A modo de ejemplo: estamos muy satisfechos por ser una de las economías que más crece en términos de empleo de la Unión Europea pero no disponemos de información y mucho menos de un análisis objetivo sobre la calidad de este empleo. Hemos dedicado mucho tiempo y esfuerzo al control horario sin saber muy bien cuál es su impacto y trascendencia real y algo similar podría afirmarse sobre la urgencia de regular la reducción del tiempo de trabajo. Un tema que sería mucho mejor dejar en manos de la autorregulación por las partes a través de la negociación colectiva cuando, además, este debate no está vinculado a la necesidad de implantar sistemas de reparto del trabajo disponible.

Desde la óptica de la entidad que presido, pensamos que habría que poner énfasis en el análisis y el planteamiento de medidas dirigidas a mejorar la gestión del mercado de trabajo. Unas mejoras innovadoras que podrían en todo caso introducirse al amparo de las normas existentes sin la necesidad de poner en marcha nuevas reformas legales.
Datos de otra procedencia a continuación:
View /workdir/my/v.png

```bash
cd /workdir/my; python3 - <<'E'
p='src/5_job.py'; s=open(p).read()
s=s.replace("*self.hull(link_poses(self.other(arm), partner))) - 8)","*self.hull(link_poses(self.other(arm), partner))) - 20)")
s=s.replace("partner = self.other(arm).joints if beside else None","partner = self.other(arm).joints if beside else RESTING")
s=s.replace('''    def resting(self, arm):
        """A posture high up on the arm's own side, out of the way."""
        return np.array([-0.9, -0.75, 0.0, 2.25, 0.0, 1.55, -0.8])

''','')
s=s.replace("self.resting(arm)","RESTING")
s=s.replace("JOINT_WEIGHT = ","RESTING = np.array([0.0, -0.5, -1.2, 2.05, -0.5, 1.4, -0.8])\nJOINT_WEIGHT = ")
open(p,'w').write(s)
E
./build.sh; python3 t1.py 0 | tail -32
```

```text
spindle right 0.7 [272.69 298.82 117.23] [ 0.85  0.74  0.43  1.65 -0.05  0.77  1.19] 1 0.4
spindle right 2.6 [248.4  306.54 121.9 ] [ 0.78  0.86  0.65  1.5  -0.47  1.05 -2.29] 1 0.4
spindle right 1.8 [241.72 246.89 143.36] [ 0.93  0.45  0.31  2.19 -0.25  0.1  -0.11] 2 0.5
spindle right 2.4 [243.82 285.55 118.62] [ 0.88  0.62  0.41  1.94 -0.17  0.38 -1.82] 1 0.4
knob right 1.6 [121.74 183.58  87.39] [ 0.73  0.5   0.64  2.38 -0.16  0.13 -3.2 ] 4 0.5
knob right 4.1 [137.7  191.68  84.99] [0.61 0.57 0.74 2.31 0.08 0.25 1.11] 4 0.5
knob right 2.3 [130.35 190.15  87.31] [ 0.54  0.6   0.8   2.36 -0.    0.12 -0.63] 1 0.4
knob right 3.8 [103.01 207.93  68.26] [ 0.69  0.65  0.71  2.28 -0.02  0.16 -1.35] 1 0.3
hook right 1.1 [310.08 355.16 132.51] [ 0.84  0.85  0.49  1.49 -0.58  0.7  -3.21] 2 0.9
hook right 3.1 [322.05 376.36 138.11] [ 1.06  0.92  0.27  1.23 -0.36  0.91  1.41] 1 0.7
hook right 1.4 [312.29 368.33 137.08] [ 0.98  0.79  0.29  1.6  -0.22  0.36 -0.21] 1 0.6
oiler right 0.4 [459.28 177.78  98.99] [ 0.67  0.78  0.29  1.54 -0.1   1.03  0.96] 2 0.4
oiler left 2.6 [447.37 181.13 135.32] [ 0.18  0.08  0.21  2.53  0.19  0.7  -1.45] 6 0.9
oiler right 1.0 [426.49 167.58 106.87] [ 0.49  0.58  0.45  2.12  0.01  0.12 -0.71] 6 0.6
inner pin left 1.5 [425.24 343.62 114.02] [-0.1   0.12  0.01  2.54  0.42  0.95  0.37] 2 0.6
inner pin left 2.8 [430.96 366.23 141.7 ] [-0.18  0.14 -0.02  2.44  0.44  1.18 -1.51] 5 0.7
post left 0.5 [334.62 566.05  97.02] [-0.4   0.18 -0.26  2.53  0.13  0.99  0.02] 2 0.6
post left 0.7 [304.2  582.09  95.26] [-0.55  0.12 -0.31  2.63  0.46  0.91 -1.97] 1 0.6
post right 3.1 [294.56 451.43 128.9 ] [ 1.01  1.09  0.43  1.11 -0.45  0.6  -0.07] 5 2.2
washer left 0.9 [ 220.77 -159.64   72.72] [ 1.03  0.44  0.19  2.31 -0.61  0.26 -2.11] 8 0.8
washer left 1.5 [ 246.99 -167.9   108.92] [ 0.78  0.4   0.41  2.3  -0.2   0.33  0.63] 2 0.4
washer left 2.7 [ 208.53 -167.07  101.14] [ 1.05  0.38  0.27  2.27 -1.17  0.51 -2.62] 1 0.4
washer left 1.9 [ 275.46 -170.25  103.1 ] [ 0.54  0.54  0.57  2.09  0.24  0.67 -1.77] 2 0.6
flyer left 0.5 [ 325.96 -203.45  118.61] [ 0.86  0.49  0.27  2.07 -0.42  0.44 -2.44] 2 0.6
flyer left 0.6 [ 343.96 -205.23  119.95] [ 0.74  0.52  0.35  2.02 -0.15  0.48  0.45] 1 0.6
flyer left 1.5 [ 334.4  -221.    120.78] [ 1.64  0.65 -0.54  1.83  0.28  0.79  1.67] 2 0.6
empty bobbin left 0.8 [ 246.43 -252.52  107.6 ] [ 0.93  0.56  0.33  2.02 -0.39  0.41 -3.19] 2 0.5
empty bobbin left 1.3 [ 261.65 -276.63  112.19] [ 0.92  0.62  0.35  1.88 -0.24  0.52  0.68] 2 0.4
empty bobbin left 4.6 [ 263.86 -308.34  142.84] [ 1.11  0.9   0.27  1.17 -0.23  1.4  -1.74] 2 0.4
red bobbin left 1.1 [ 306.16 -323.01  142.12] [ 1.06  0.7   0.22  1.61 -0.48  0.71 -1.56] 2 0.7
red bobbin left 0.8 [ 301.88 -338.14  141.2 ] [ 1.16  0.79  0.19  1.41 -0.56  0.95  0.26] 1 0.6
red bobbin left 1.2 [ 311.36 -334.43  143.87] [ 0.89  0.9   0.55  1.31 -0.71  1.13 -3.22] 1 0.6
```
A modo de ejemplo y sin afán de exhaustividad, destacamos la gestión del despido colectivo y el acceso a la “prejubilación”, los nuevos formatos de prestación laboral o el desarrollo de la colaboración público-privada de acuerdo con los criterios que establece la nueva Ley de Empleo en materia de gestión de las Políticas Activas.  

Hay que trabajar para promover cambios culturales y en los hábitos de gestión que nos permitan afrontar las nuevas realidades económicas y sociales

Aún más, debemos aprovechar las oportunidades que ya tenemos a nuestro alcance para consolidar las reglas de juego del diálogo social, reducir la burocracia y acercar la toma de decisiones al seno de las empresas u organizaciones. No se trata de atacar ni modificar los derechos constitucionales y tampoco de cuestionar las mejoras introducidas en los últimos años (en materia de igualdad, conciliación o discriminación, entre otras), sino de interpretarlas y aplicarlas de forma más adecuada a la realidad presente.

Todo ello exige trabajar para promover cambios culturales y en los hábitos de gestión que nos permitan afrontar las nuevas realidades económicas y sociales. Nuevas realidades que exigen nuevos planteamientos para aspectos tan relevantes como: la estructura de la formación reglada y la de carácter profesional, el aprendizaje en el empleo, las nuevas formas de prestación laboral, las nuevas dinámicas entre prestaciones contributivas y asistenciales y el incremento de la exclusión y la desigualdad social. 

Porque en materia de empleo, como en otros muchos ámbitos, hay “líneas rojas” que no tendríamos que franquear si lo que pretendemos es crear una sociedad mejor. Aquí es aplicable la máxima de que es necesario hacer las cosas de otras formas si queremos obtener resultados diferentes.